Niveau 3: interventies met voorlopige bewijskracht
Nadat er een logische verklaring is gegeven voor de effectiviteit van de interventie is het van belang om in de praktijk onderzoek te doen naar de interventie. Wordt de doelgroep van de interventie wel bereikt en worden de doelen die aan de interventie zijn gekoppeld gerealiseerd? Interventies waarbij het bijbehorende onderzoek positief is over dit soort aspecten worden onder de interventies met voorlopige bewijskracht geschaard. Daarbij moet worden benadrukt dat er nog geen sprake kan zijn van een causale bewijskracht: de eerste aanwijzingen wijzen in de juiste richting, maar het effect kan nog worden verklaard door toevallige factoren.
Niveau 4: interventies met causale bewijskracht
Interventies waarvan het onderzoek de causaliteit tussen de interventie en het beoogde effect aantoont kan tot het vierde niveau worden gerekend. Het onderzoek naar de interventie heeft op dit niveau aangetoond dat de interventie effectief is én beter is dan geen of een andere interventie.

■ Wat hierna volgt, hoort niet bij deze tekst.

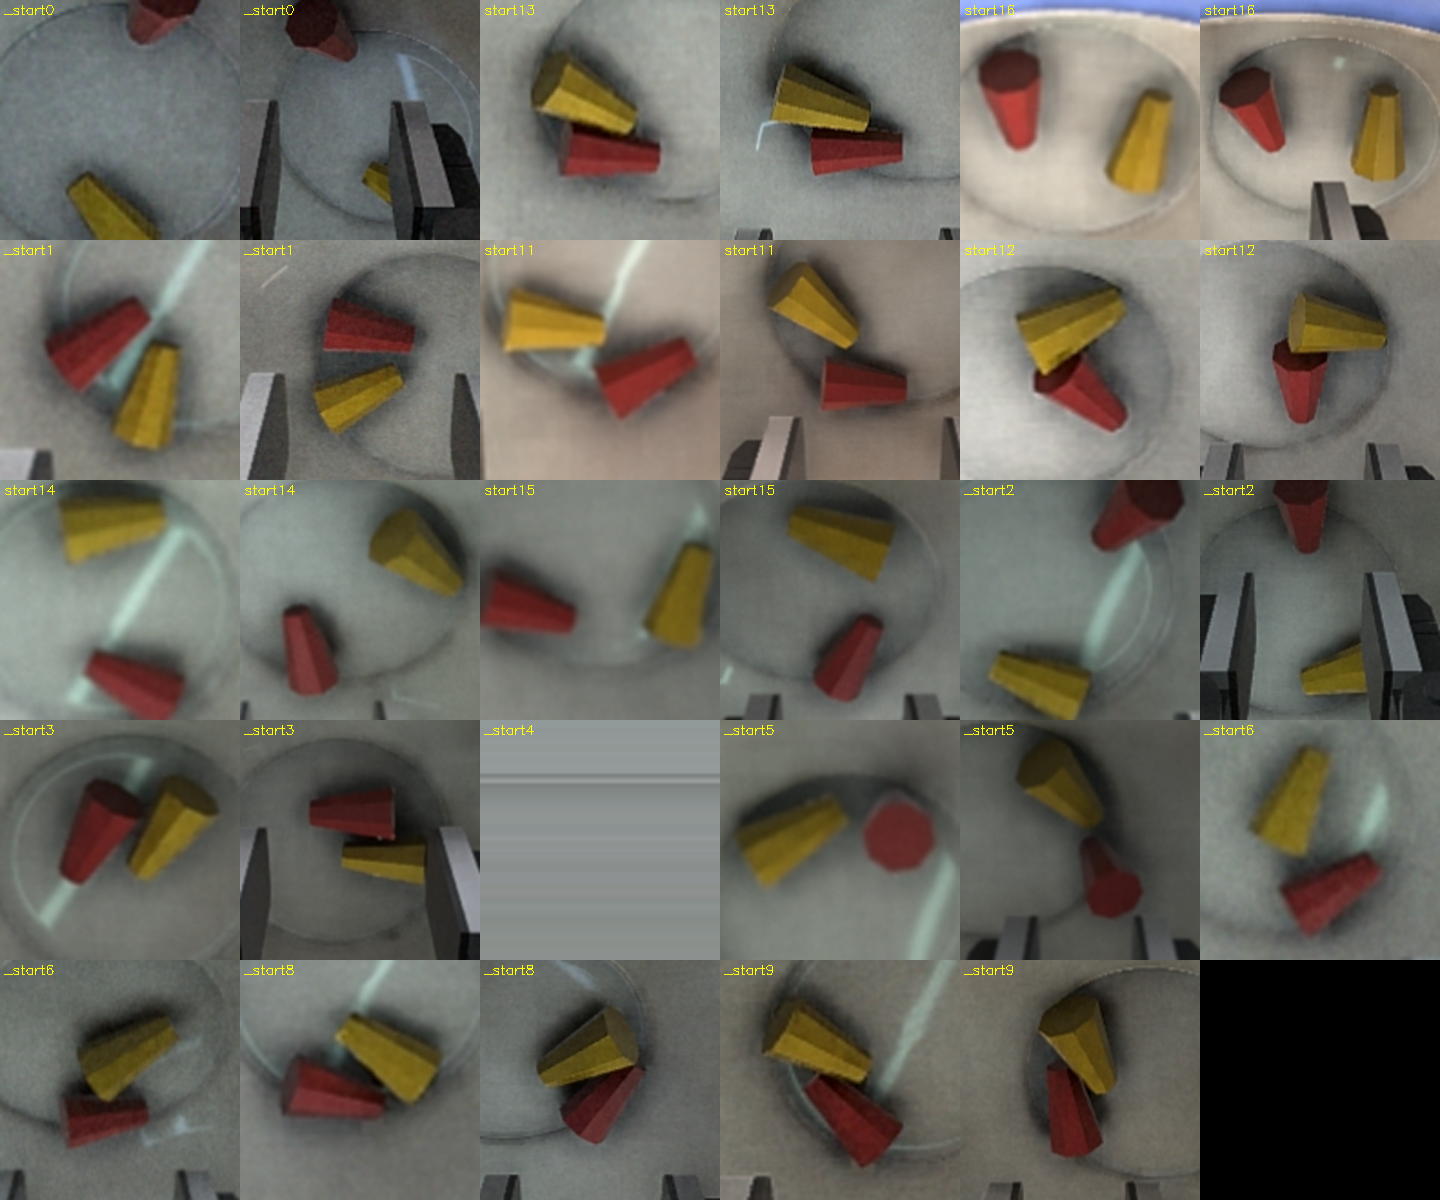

Welke interventies werken?
In de Databank Effectieve Interventies van het Nederlands Jeugdinstituut (NJi) staan de meeste jeugdinterventies beschreven. De databank omschrijft de interventie in het kort en geeft aan op welk niveau van de effectladder de interventie is ingedeeld. Er kan onder andere worden gesorteerd op niveau op de effectladder, type problematiek en doelgroep. Naast de Databank Effectieve Interventies heeft het NJi een overzicht gemaakt van werkzame ingrediënten; elementen die vaak voorkomen in effectieve interventies.